The mens rea of a crime is made up of those elements which relate to the state of mind of the accused. In our example of theft, the mens rea elements are "dishonesty" and "intention to permanently deprive". Mens rea elements are often harder to spot in legislation as the words are adjectives, generally non-standard and emotive. Examples might include "dishonest", "intentionally", "fraudulently", or "knowingly". The three types of accepted mens rea elements are intention, recklessness or negligence.

Intention

Criminal intention can be further broken into two groups, direct and oblique. A direct intention is the willful desire to commit an act. It must be understood that the intention sufficient to amount to mens rea is only the intention to perform the required criminal act, not an intention for the result to occur. Assault occasioning actual bodily harm (Section 47 of the Offences Against The Person Act 1861) is a good example here. The requisite mens rea is intention to cause assault. If A intentionally assaults B and harm results, he is guilty of the offence. The fact that he does not intend harm is irrelevant. He intended to do the act, and harm is simply a by-product.

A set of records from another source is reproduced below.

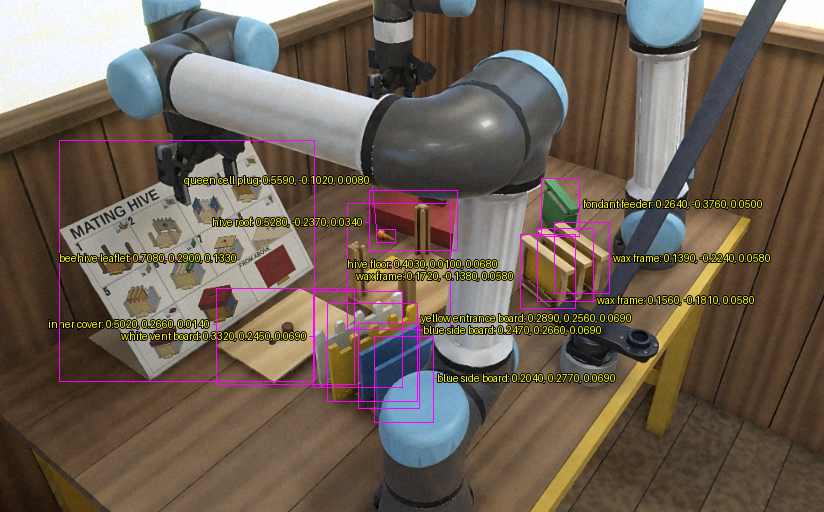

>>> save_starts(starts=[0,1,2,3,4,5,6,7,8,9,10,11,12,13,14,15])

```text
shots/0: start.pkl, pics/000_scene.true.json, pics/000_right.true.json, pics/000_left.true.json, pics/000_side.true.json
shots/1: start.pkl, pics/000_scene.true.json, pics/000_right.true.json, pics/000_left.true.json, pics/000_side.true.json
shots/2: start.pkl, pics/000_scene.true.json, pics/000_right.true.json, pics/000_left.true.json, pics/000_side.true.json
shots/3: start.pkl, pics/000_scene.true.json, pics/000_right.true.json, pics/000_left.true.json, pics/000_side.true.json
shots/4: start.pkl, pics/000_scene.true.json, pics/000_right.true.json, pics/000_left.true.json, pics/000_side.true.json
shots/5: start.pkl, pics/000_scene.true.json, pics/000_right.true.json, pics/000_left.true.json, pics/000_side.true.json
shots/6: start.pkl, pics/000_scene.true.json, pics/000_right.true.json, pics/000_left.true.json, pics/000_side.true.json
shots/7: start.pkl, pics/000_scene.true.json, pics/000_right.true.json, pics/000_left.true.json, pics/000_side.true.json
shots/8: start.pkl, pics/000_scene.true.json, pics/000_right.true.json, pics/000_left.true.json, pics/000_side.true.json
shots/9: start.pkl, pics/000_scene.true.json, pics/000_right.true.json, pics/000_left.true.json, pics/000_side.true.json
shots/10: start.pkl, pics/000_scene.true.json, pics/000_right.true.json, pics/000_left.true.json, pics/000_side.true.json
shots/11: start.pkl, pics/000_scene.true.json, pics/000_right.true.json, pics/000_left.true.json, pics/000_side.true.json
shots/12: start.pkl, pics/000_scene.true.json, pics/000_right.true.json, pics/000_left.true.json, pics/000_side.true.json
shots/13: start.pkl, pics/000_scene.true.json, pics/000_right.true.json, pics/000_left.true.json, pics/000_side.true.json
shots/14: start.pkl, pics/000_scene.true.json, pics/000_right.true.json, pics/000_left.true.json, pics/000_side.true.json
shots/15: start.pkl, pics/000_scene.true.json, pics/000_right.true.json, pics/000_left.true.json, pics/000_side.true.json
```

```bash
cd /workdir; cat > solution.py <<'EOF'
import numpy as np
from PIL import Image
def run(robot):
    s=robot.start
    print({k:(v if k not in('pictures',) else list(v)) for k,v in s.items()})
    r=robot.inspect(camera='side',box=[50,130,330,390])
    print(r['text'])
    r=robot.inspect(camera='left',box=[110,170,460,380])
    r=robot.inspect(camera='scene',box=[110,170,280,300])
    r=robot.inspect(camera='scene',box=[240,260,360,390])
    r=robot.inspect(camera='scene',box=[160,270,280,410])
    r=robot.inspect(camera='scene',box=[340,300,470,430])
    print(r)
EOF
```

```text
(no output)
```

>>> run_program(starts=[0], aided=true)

Oblique intention, also known as indirect intention, refers to a knowledge or belief that a consequence is a virtual certainty, and acting with this in mind, although the result may not be intended. To explain further: A intends to punch B, but they are separated by a pane of glass. His intention to punch B is direct as he desires to perform this act. Breaking the glass in pursuance of his goal amounts to the actus reus of criminal damage, but A does not desire for this to take place. Since punching B will inevitably result in breaking the glass, it is a virtual certainty. therefore, in punching B, A had oblique intention for criminal damage - he appreciates that it will happen, and although does not desire it, continues to act regardless.

Recklessness

Intention will be more clear from an example: suppose that a man has many desires, some of which are deemed to be too visionary, some he lacks the energy to implement. But if he decides to achieve his desires, and begins to start to act to that end, the desire becomes the intention with which he acts.


Transferred malice

The doctrine of 'transferred malice' operates when there is an unexpected divergence between the defendant's mental state and the occurrence of the actus reus. The mens rea is regarded as transferred when this divergence is immaterial to the definition of the offence. Thus, if D fires a gun intending to kill T but misses and kills V instead, the fact that V's death was unintended does not preclude D's liability for murder. It is sufficient that D intended to kill a person — the identity of that person is irrelevant to the offence definition. Compare this with the situation where D's bullet, instead of hitting T, breaks a window of the nearby house. Here the intention to kill a person cannot be 'transferred' to make D guilty of criminal damage — an offence with a different mens rea requirement.